One example we often use is the personal moonshot of wanting to lose 10 pounds in three months. Effective milestones for losing 10 pounds are in the currency of pounds lost. So, what’s not effective is establishing milestones unrelated to weight loss - like exercise three days a week, and eat more vegetables. To be effective, it’s critical to create goals that are in the currency of the end goal: lose four pounds by the end of the first 30 days, lose a total of seven pounds by the end of 60 days, and 10 pounds by the end of 90 days.
LG: Personal moonshots are empowered by the participation of others. Serve your personal goal or intention by creating a “board” who will challenge you, provide partnership, and by whom you are slightly scared!
YS: What is your next book going to be about?

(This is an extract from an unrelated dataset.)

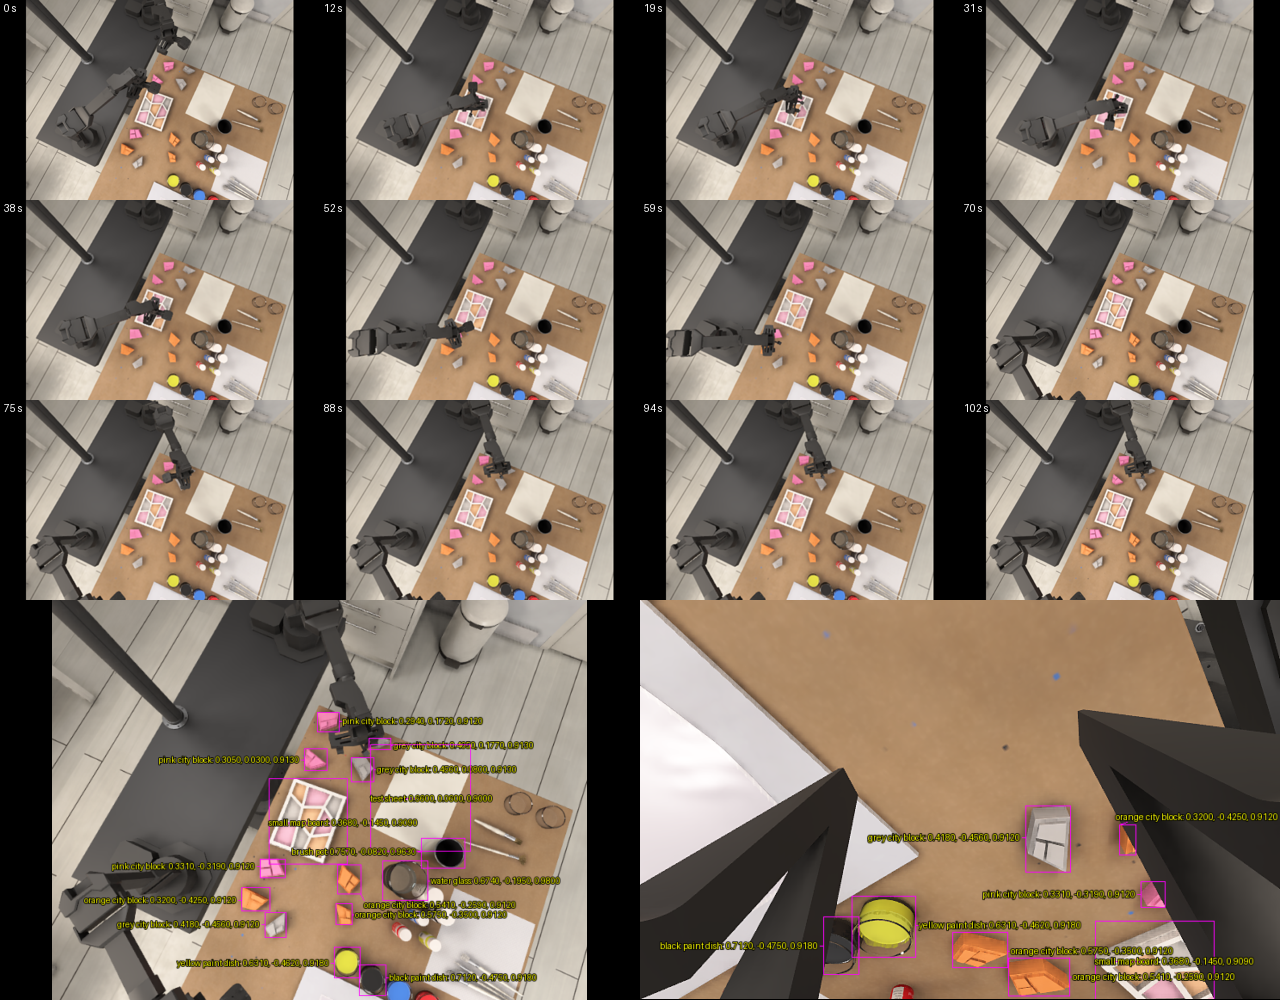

KP: Funny - when we wrote the book, we thought that once it was released we could sit back and relax. But it turns out that there is as much work later to make it successful, after the huge task of writing, editing, proofing etc., is complete. We’re still in that phase, so I personally don’t have much of an appetite to write the next book yet.
LG: I have found that publishing this book has extended and deepened my conversations with clients. That is what is currently exciting in my work, and it may be a while before I have enough breathing space to think about a next book.
YS: What is your parting message to the startups and aspiring entrepreneurs in our audience?
KP: I think it goes back to your previous question about how to strike that delicate balance between sticking to your vision and adapting to a changed world. It’s related to the concept of “strong opinions loosely held.” Be clear and committed to your vision, and take meaningful steps toward achieving it every day, while at the same time being flexible and adaptable as to how to accomplish it.
Also, in our experience, moonshots are endeavours for which the journey is the reward. So much goodness comes in the pursuit of a moonshot, and it’s important to recognise and savour that goodness every step along the way. That’s the rocket fuel that keeps the mission fuelled and moving forward.
LG: Enacting a moonshot is about focus and simplicity. This is not easy. This is especially not easy with smart people who bring much competence to the table. Moonshots cannot get off the ground without a vision and inspiration that has those involved be inspired and moved every day, and it starts with you.